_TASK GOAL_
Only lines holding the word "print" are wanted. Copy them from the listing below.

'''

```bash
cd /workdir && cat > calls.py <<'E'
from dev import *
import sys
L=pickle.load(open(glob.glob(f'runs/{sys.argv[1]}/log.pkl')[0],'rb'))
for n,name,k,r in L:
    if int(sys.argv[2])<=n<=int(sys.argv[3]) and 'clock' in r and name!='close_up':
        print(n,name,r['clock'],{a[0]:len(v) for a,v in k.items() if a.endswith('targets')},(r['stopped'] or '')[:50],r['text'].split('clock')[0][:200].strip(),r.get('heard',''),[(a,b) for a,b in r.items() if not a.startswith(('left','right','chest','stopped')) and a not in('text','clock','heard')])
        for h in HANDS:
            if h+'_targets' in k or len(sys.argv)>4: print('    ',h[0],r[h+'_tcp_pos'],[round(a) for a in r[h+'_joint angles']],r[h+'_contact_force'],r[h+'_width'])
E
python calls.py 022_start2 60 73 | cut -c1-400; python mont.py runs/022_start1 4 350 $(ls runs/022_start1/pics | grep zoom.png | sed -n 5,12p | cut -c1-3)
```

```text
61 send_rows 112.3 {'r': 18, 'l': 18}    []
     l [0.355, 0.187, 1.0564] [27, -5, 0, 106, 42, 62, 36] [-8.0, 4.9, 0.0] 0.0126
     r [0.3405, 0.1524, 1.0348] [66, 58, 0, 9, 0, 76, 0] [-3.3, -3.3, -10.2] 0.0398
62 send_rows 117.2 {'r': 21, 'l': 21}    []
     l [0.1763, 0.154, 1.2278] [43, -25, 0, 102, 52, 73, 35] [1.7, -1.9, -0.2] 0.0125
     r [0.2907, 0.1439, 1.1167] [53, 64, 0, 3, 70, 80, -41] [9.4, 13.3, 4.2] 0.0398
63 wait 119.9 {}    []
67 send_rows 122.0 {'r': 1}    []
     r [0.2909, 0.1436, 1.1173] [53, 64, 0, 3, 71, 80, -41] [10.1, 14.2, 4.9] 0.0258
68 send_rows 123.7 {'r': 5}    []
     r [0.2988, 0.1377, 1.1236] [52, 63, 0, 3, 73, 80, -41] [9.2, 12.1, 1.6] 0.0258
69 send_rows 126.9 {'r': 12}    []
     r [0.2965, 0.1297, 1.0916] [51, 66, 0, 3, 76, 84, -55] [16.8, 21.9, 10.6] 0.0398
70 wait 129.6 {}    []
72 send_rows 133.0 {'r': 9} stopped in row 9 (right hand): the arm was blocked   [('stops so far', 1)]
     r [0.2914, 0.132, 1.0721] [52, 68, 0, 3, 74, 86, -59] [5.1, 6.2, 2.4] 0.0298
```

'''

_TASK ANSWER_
        print(n,name,r['clock'],{a[0]:len(v) for a,v in k.items() if a.endswith('targets')},(r['stopped'] or '')[:50],r['text'].split('clock')[0][:200].strip(),r.get('heard',''),[(a,b) for a,b in r.items() if not a.startswith(('left','right','chest','stopped')) and a not in('text','clock','heard')])
            if h+'_targets' in k or len(sys.argv)>4: print('    ',h[0],r[h+'_tcp_pos'],[round(a) for a in r[h+'_joint angles']],r[h+'_contact_force'],r[h+'_width'])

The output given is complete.